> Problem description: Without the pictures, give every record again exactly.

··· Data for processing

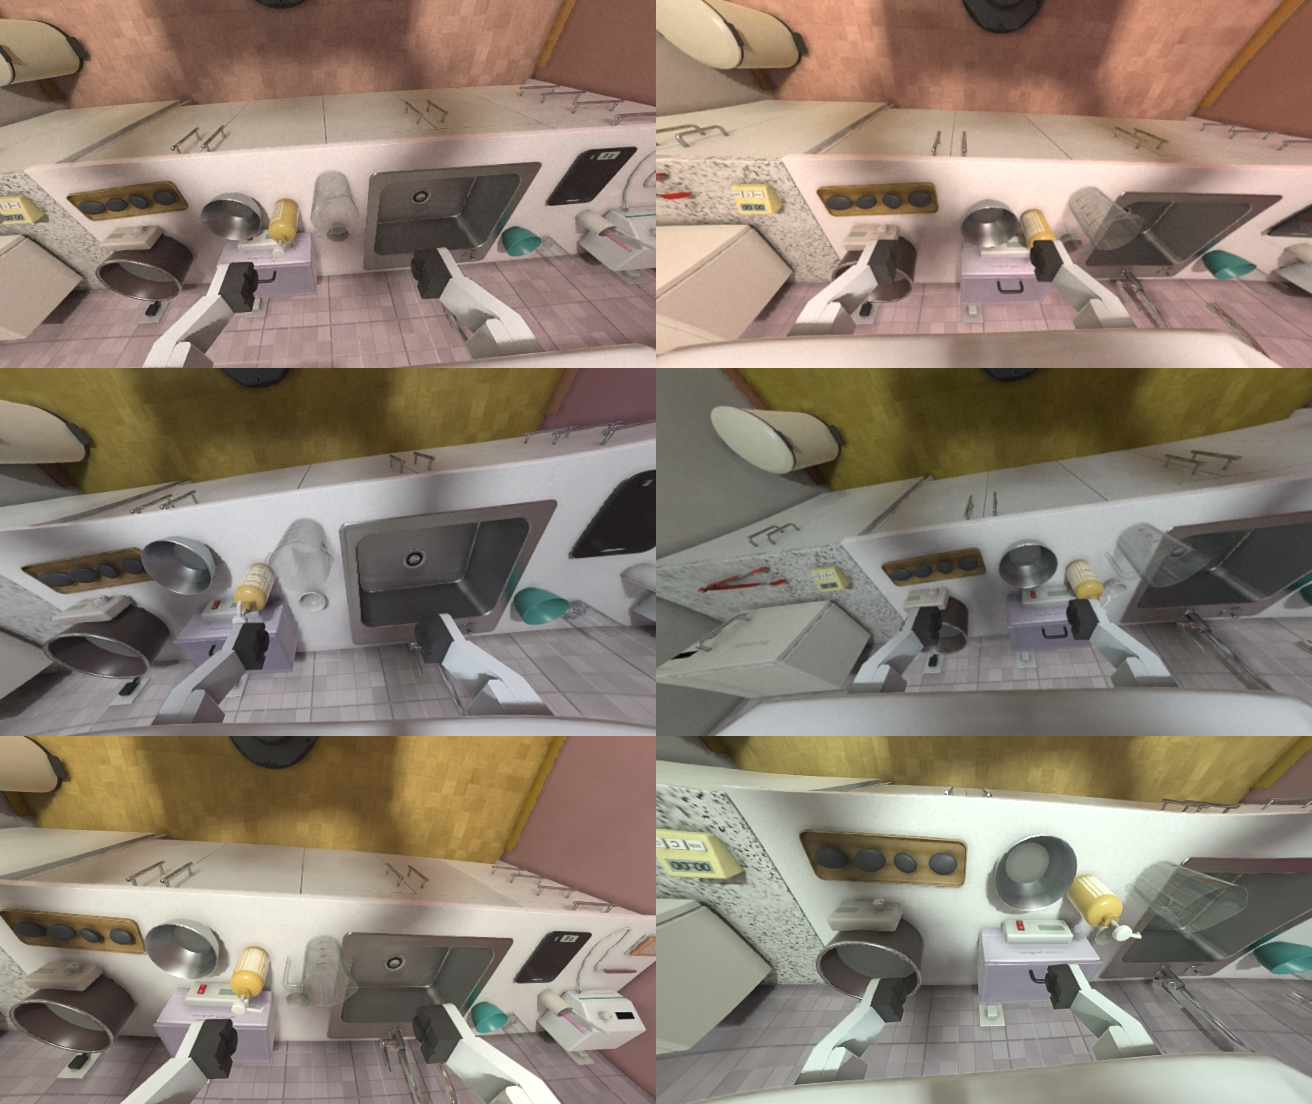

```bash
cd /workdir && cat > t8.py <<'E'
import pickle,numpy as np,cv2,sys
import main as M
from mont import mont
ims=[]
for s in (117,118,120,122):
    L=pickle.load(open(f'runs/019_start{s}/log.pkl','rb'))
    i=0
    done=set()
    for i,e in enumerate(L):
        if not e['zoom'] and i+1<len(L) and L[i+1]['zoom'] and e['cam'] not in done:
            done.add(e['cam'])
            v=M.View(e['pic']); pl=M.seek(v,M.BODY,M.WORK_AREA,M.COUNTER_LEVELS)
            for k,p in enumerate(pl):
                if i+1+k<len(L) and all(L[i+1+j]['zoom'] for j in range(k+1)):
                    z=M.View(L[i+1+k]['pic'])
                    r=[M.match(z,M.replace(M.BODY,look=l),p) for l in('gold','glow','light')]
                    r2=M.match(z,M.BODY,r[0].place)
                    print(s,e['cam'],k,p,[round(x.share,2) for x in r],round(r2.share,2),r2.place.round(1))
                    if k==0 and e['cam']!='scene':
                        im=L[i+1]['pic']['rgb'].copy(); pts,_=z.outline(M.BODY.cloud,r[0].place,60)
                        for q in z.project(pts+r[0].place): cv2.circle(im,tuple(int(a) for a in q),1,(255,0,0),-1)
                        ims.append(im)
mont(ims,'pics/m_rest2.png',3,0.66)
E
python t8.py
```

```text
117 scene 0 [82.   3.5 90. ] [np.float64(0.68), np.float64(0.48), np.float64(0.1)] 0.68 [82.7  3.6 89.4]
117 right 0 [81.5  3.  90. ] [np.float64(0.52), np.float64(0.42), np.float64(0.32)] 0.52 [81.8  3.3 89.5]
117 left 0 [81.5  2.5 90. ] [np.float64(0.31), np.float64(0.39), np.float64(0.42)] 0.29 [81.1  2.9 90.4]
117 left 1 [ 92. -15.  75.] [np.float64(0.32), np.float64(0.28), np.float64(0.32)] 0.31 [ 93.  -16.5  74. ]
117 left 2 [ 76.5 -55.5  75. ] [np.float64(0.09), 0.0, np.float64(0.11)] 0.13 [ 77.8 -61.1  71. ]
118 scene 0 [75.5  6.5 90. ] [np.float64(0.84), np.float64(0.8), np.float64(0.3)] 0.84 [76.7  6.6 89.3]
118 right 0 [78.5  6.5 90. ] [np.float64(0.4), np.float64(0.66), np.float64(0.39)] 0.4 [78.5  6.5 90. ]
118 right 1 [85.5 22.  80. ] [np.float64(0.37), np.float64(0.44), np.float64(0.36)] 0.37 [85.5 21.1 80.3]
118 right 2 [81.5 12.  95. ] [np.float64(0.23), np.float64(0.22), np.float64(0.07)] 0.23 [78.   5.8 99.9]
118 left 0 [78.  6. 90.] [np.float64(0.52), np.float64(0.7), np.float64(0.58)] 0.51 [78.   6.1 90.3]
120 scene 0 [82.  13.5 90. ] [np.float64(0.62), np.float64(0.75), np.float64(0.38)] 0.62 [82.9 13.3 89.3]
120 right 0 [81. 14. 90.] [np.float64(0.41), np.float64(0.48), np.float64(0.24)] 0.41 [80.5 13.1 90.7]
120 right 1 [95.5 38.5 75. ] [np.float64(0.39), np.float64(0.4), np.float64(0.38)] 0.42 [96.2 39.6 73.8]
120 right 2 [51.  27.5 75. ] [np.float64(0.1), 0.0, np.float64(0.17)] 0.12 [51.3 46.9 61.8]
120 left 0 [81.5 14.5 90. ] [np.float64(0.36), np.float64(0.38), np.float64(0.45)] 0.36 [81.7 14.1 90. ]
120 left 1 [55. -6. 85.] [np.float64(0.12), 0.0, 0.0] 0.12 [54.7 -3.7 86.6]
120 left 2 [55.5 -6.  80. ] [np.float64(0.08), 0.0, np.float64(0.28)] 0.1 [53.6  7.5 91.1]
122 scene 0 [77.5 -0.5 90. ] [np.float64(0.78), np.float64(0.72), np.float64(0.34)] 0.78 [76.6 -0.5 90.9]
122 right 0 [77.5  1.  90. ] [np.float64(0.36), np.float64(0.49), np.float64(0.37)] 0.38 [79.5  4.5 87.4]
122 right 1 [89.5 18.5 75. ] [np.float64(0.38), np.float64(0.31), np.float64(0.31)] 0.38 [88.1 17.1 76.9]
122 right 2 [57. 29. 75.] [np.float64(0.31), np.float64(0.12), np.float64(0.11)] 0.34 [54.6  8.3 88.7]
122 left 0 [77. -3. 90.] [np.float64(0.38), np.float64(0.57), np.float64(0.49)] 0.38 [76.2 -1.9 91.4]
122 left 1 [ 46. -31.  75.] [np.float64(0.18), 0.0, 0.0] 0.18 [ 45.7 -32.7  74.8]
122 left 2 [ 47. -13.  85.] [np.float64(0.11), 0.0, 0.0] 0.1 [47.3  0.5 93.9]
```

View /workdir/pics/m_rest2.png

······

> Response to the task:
```bash
cd /workdir && cat > t8.py <<'E'
import pickle,numpy as np,cv2,sys
import main as M
from mont import mont
ims=[]
for s in (117,118,120,122):
    L=pickle.load(open(f'runs/019_start{s}/log.pkl','rb'))
    i=0
    done=set()
    for i,e in enumerate(L):
        if not e['zoom'] and i+1<len(L) and L[i+1]['zoom'] and e['cam'] not in done:
            done.add(e['cam'])
            v=M.View(e['pic']); pl=M.seek(v,M.BODY,M.WORK_AREA,M.COUNTER_LEVELS)
            for k,p in enumerate(pl):
                if i+1+k<len(L) and all(L[i+1+j]['zoom'] for j in range(k+1)):
                    z=M.View(L[i+1+k]['pic'])
                    r=[M.match(z,M.replace(M.BODY,look=l),p) for l in('gold','glow','light')]
                    r2=M.match(z,M.BODY,r[0].place)
                    print(s,e['cam'],k,p,[round(x.share,2) for x in r],round(r2.share,2),r2.place.round(1))
                    if k==0 and e['cam']!='scene':
                        im=L[i+1]['pic']['rgb'].copy(); pts,_=z.outline(M.BODY.cloud,r[0].place,60)
                        for q in z.project(pts+r[0].place): cv2.circle(im,tuple(int(a) for a in q),1,(255,0,0),-1)
                        ims.append(im)
mont(ims,'pics/m_rest2.png',3,0.66)
E
python t8.py
```

```text
117 scene 0 [82.   3.5 90. ] [np.float64(0.68), np.float64(0.48), np.float64(0.1)] 0.68 [82.7  3.6 89.4]
117 right 0 [81.5  3.  90. ] [np.float64(0.52), np.float64(0.42), np.float64(0.32)] 0.52 [81.8  3.3 89.5]
117 left 0 [81.5  2.5 90. ] [np.float64(0.31), np.float64(0.39), np.float64(0.42)] 0.29 [81.1  2.9 90.4]
117 left 1 [ 92. -15.  75.] [np.float64(0.32), np.float64(0.28), np.float64(0.32)] 0.31 [ 93.  -16.5  74. ]
117 left 2 [ 76.5 -55.5  75. ] [np.float64(0.09), 0.0, np.float64(0.11)] 0.13 [ 77.8 -61.1  71. ]
118 scene 0 [75.5  6.5 90. ] [np.float64(0.84), np.float64(0.8), np.float64(0.3)] 0.84 [76.7  6.6 89.3]
118 right 0 [78.5  6.5 90. ] [np.float64(0.4), np.float64(0.66), np.float64(0.39)] 0.4 [78.5  6.5 90. ]
118 right 1 [85.5 22.  80. ] [np.float64(0.37), np.float64(0.44), np.float64(0.36)] 0.37 [85.5 21.1 80.3]
118 right 2 [81.5 12.  95. ] [np.float64(0.23), np.float64(0.22), np.float64(0.07)] 0.23 [78.   5.8 99.9]
118 left 0 [78.  6. 90.] [np.float64(0.52), np.float64(0.7), np.float64(0.58)] 0.51 [78.   6.1 90.3]
120 scene 0 [82.  13.5 90. ] [np.float64(0.62), np.float64(0.75), np.float64(0.38)] 0.62 [82.9 13.3 89.3]
120 right 0 [81. 14. 90.] [np.float64(0.41), np.float64(0.48), np.float64(0.24)] 0.41 [80.5 13.1 90.7]
120 right 1 [95.5 38.5 75. ] [np.float64(0.39), np.float64(0.4), np.float64(0.38)] 0.42 [96.2 39.6 73.8]
120 right 2 [51.  27.5 75. ] [np.float64(0.1), 0.0, np.float64(0.17)] 0.12 [51.3 46.9 61.8]
120 left 0 [81.5 14.5 90. ] [np.float64(0.36), np.float64(0.38), np.float64(0.45)] 0.36 [81.7 14.1 90. ]
120 left 1 [55. -6. 85.] [np.float64(0.12), 0.0, 0.0] 0.12 [54.7 -3.7 86.6]
120 left 2 [55.5 -6.  80. ] [np.float64(0.08), 0.0, np.float64(0.28)] 0.1 [53.6  7.5 91.1]
122 scene 0 [77.5 -0.5 90. ] [np.float64(0.78), np.float64(0.72), np.float64(0.34)] 0.78 [76.6 -0.5 90.9]
122 right 0 [77.5  1.  90. ] [np.float64(0.36), np.float64(0.49), np.float64(0.37)] 0.38 [79.5  4.5 87.4]
122 right 1 [89.5 18.5 75. ] [np.float64(0.38), np.float64(0.31), np.float64(0.31)] 0.38 [88.1 17.1 76.9]
122 right 2 [57. 29. 75.] [np.float64(0.31), np.float64(0.12), np.float64(0.11)] 0.34 [54.6  8.3 88.7]
122 left 0 [77. -3. 90.] [np.float64(0.38), np.float64(0.57), np.float64(0.49)] 0.38 [76.2 -1.9 91.4]
122 left 1 [ 46. -31.  75.] [np.float64(0.18), 0.0, 0.0] 0.18 [ 45.7 -32.7  74.8]
122 left 2 [ 47. -13.  85.] [np.float64(0.11), 0.0, 0.0] 0.1 [47.3  0.5 93.9]
```

View /workdir/pics/m_rest2.png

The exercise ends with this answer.